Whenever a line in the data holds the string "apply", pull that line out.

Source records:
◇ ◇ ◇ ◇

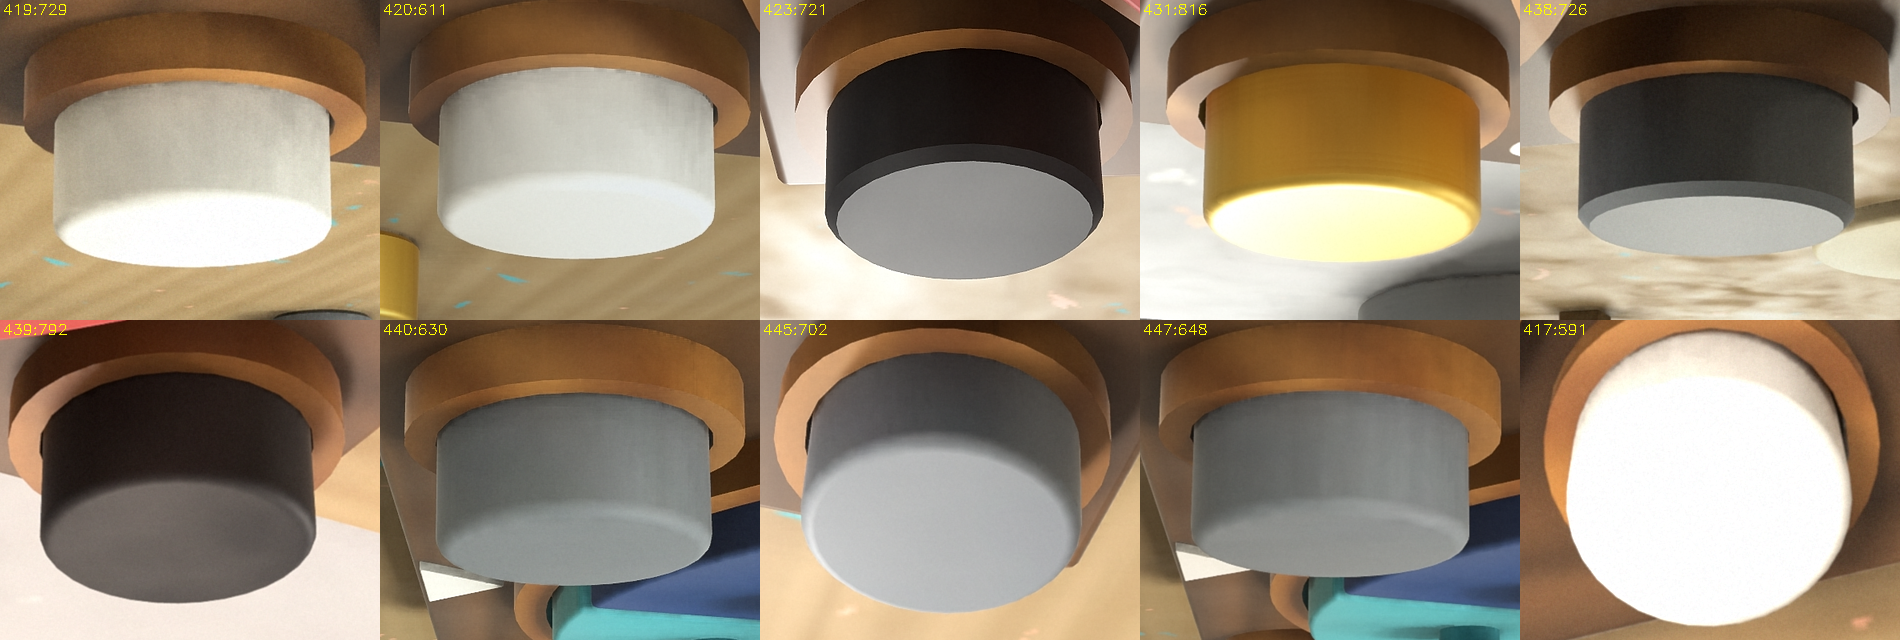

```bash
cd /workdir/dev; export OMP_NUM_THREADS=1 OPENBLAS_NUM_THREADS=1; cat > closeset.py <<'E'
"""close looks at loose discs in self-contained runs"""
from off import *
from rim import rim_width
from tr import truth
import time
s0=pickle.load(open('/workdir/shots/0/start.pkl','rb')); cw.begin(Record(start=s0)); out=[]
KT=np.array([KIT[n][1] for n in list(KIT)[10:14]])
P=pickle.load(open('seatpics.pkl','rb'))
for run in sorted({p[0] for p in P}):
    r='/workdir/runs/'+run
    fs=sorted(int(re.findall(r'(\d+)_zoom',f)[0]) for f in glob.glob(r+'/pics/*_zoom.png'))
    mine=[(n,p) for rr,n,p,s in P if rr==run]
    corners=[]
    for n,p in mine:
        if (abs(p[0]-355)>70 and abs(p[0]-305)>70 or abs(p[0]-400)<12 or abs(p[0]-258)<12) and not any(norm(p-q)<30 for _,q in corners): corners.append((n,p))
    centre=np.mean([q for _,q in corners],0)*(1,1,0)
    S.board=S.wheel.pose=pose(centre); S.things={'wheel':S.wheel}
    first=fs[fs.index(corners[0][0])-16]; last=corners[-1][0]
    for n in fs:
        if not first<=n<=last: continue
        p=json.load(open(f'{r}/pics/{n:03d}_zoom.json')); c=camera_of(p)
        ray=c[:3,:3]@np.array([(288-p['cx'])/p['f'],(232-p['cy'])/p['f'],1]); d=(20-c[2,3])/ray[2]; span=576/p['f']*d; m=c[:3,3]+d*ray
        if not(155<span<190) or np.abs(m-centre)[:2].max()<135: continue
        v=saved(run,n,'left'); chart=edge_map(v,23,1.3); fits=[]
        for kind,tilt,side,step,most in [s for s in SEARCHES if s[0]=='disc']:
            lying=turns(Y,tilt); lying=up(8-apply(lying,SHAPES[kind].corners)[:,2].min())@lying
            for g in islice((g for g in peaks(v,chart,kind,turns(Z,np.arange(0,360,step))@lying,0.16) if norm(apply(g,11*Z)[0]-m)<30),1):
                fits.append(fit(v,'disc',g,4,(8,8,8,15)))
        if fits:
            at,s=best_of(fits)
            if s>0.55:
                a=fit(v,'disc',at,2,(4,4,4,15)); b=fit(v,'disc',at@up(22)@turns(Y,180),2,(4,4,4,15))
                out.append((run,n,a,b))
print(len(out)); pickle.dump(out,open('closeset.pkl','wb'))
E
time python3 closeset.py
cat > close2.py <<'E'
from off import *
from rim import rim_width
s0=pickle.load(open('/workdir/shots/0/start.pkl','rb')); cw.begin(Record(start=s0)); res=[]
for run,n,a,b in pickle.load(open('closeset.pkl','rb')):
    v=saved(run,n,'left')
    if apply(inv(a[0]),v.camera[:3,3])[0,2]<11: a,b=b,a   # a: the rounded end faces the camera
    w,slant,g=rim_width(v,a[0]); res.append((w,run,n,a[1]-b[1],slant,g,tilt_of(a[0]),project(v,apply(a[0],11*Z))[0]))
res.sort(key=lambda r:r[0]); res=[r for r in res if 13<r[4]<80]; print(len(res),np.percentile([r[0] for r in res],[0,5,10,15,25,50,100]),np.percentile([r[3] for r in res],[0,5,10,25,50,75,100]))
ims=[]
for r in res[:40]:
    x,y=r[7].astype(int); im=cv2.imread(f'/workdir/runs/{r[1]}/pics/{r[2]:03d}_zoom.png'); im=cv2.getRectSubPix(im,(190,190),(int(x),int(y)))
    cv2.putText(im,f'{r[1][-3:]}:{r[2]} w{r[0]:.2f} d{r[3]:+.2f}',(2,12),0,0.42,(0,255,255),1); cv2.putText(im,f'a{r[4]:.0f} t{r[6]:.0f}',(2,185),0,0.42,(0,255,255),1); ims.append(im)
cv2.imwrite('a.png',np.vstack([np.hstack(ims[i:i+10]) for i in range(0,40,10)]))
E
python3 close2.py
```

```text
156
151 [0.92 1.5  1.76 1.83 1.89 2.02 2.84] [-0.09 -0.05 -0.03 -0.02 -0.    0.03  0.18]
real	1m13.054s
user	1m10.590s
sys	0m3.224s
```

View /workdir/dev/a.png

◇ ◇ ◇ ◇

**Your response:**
            lying=turns(Y,tilt); lying=up(8-apply(lying,SHAPES[kind].corners)[:,2].min())@lying
            for g in islice((g for g in peaks(v,chart,kind,turns(Z,np.arange(0,360,step))@lying,0.16) if norm(apply(g,11*Z)[0]-m)<30),1):
    if apply(inv(a[0]),v.camera[:3,3])[0,2]<11: a,b=b,a   # a: the rounded end faces the camera
    w,slant,g=rim_width(v,a[0]); res.append((w,run,n,a[1]-b[1],slant,g,tilt_of(a[0]),project(v,apply(a[0],11*Z))[0]))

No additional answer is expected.